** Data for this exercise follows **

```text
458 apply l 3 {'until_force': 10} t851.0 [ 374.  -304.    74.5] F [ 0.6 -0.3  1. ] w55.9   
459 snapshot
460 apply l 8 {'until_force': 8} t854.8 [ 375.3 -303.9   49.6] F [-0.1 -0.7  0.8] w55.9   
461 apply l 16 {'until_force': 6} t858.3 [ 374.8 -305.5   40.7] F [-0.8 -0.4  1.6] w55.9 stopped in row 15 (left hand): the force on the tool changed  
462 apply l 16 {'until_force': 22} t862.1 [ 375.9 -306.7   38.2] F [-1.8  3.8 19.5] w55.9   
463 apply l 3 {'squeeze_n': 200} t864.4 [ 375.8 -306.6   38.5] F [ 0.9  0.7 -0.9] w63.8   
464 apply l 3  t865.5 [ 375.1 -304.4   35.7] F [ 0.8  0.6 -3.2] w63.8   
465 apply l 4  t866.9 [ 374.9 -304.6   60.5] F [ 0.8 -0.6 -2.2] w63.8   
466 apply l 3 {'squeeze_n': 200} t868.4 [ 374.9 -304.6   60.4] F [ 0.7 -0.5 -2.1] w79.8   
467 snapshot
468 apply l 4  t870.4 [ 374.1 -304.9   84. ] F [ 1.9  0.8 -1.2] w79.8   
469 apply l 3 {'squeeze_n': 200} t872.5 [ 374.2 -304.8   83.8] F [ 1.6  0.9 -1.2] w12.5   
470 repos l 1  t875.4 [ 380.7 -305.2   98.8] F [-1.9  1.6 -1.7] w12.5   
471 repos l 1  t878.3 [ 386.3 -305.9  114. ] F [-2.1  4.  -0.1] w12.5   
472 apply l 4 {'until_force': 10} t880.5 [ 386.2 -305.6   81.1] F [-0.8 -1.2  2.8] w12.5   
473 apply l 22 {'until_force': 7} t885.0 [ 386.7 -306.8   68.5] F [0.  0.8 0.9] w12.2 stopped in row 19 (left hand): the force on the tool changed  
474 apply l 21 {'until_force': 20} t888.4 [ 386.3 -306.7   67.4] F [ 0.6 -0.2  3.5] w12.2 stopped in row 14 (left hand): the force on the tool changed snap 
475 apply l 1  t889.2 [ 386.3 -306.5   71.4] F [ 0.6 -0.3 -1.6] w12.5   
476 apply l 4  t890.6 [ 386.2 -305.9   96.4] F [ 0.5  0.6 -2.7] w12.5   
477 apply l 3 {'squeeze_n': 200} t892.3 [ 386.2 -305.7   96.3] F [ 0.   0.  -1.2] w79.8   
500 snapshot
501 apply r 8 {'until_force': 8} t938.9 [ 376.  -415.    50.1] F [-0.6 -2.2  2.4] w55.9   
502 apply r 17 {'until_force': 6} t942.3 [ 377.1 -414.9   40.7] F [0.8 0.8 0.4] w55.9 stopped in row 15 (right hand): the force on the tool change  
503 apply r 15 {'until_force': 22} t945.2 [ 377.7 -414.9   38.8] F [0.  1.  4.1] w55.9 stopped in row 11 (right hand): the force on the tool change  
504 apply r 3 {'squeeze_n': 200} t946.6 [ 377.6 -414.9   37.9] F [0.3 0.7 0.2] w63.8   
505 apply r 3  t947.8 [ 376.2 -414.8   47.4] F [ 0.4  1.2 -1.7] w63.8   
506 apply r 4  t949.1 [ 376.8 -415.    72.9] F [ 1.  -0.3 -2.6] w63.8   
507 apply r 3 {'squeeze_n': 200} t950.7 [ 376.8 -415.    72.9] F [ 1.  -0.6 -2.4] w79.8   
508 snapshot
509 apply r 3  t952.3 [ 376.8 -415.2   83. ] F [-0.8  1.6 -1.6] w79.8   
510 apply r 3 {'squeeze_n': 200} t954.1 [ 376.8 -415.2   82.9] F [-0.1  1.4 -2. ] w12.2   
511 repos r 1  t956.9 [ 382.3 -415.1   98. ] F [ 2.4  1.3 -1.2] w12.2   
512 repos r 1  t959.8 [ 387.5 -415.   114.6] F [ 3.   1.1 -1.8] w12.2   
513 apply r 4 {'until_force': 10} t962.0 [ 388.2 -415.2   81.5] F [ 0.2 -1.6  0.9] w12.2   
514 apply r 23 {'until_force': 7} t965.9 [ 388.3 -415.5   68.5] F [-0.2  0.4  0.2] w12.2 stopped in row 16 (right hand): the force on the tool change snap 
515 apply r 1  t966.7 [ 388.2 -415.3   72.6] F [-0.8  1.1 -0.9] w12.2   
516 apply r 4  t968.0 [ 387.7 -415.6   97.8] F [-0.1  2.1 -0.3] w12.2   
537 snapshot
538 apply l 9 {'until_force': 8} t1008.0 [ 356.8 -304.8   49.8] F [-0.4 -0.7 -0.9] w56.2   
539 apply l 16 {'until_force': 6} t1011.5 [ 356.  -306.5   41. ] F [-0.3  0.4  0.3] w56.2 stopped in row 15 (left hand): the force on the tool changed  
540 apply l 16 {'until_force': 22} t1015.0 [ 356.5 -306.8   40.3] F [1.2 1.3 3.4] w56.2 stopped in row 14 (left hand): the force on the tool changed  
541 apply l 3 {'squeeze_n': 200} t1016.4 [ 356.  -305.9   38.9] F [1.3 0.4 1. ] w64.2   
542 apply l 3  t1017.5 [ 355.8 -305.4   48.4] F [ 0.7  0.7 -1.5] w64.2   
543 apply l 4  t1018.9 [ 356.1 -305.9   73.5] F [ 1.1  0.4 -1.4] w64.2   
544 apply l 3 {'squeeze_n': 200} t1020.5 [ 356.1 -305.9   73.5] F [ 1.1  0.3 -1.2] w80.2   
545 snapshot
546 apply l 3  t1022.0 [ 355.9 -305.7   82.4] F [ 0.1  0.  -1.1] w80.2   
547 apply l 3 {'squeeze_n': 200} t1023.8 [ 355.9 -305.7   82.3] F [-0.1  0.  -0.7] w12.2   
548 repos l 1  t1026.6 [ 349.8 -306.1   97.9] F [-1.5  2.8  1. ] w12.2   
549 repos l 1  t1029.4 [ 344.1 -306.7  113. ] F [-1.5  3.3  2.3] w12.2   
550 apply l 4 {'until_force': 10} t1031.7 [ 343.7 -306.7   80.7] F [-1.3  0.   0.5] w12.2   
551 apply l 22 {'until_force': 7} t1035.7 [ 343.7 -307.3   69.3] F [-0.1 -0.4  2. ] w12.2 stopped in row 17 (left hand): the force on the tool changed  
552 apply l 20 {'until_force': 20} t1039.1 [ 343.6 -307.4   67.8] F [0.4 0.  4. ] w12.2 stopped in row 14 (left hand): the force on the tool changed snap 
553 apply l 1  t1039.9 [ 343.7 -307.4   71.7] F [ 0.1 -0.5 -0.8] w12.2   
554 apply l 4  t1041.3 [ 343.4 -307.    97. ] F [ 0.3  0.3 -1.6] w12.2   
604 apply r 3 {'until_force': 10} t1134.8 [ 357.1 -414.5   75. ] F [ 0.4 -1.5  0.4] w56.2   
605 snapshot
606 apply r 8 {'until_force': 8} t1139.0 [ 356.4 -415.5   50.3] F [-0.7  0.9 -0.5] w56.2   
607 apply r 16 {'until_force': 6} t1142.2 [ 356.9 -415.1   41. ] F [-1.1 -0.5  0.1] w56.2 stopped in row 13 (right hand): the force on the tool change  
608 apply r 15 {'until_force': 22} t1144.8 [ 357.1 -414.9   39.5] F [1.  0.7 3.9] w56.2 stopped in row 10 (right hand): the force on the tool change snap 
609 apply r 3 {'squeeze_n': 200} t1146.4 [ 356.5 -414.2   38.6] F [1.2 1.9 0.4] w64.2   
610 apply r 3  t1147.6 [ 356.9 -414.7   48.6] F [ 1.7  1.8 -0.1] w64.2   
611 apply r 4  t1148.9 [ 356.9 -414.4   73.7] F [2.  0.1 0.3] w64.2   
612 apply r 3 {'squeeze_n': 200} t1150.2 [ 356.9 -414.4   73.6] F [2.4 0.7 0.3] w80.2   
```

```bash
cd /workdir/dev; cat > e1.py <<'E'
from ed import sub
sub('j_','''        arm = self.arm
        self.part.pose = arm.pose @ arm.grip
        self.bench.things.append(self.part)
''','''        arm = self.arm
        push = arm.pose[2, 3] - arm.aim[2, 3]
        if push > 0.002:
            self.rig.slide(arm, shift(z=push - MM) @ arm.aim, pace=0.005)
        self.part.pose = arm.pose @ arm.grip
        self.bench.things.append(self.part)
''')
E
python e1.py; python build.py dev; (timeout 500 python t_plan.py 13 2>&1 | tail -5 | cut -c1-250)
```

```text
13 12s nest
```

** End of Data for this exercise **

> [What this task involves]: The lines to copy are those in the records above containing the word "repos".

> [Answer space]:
470 repos l 1  t875.4 [ 380.7 -305.2   98.8] F [-1.9  1.6 -1.7] w12.5   
471 repos l 1  t878.3 [ 386.3 -305.9  114. ] F [-2.1  4.  -0.1] w12.5   
511 repos r 1  t956.9 [ 382.3 -415.1   98. ] F [ 2.4  1.3 -1.2] w12.2   
512 repos r 1  t959.8 [ 387.5 -415.   114.6] F [ 3.   1.1 -1.8] w12.2   
548 repos l 1  t1026.6 [ 349.8 -306.1   97.9] F [-1.5  2.8  1. ] w12.2   
549 repos l 1  t1029.4 [ 344.1 -306.7  113. ] F [-1.5  3.3  2.3] w12.2   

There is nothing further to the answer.